Smart contracts offer businesses several key benefits, which include verification, visibility, lower costs, self-execution, clarity of agreement terms, fraud protection and connectivity.
However, a newly-published brief from independent research firm Chain Business Insights also identifies key challenges that come along with implementation. Among them are legal standing, lack of standards and protocols, privacy fears, error intolerance and resistance to change.
The research brief, entitled ‘Smart Contracts in Supply Chain: Making Sense of a Potential Game Changer’, explains the concept of smart contracts, their application in supply chains and highlights their pros and cons. It also lays out an initial path for gaining expertise in these tools.
“A smart contract is computer code hosted on a blockchain that defines and executes the terms of an agreement between parties,” says Ken Cottrill, co-founder and research principal at Chain Business Insights. “Given their versatility, the range of potential applications in the supply chain domain is vast.”

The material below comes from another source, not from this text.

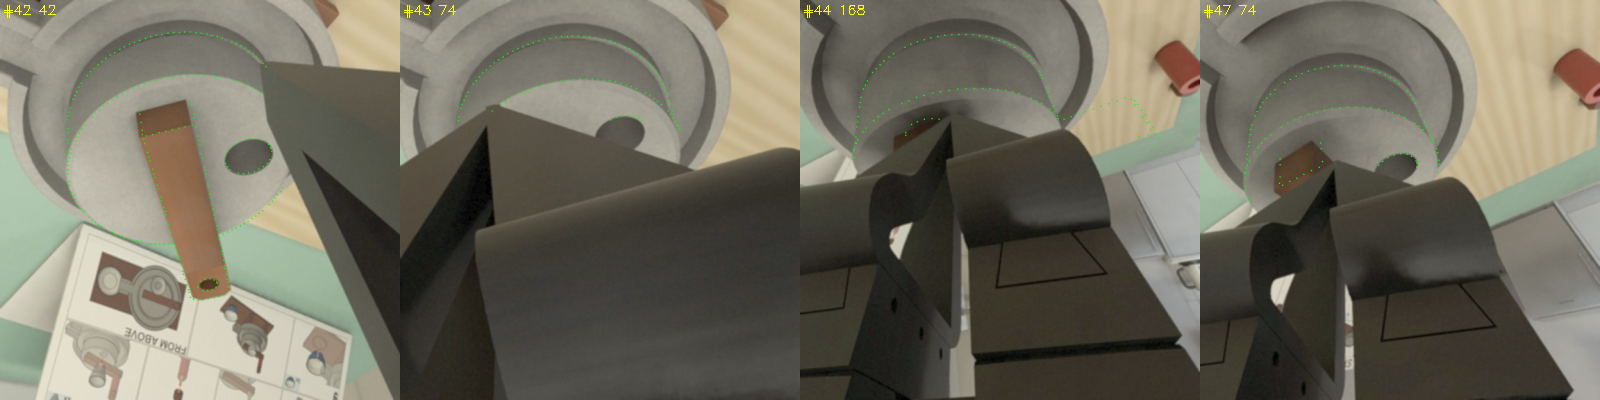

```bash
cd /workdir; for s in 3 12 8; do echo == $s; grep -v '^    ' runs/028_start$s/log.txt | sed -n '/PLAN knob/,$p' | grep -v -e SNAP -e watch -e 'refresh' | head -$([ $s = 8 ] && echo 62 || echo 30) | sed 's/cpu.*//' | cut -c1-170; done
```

A case study on a cotton supply chain proof of concept (PoC) – in which 88 bales of cotton were shipped from the US to China – illustrates how smart contracts work in practice. The shipment, completed last October, was undertaken by Australia’s Brighann Cotton Marketing and involved Wells Fargo and the Commonwealth Bank of Australia (CBA) in its processing and execution through blockchain.
The participants announced it as the first global trade transaction between two independent banks to combine the emerging disruptive technologies of blockchain, smart contracts, and Internet of Things (IoT), for a real transaction and shipment of goods.
“Several companies recognise the applicability of smart contracts to the supply chain space,” says Peter Harris, co-founder and research principal at Chain Business Insights. “IBM, Maersk, Microsoft and SAP Ariba are among the first to engage in proof of concepts, but we expect that list to expand rapidly.”
The brief’s authors stress that despite their many advantages, smart contracts are by no means a panacea for fixing inefficiencies in supply chains. The rationale for using them depends on the type of agreement under review, as well as its scale and scope. The brief offers several pointers for exploring this solution and discusses likely future developments.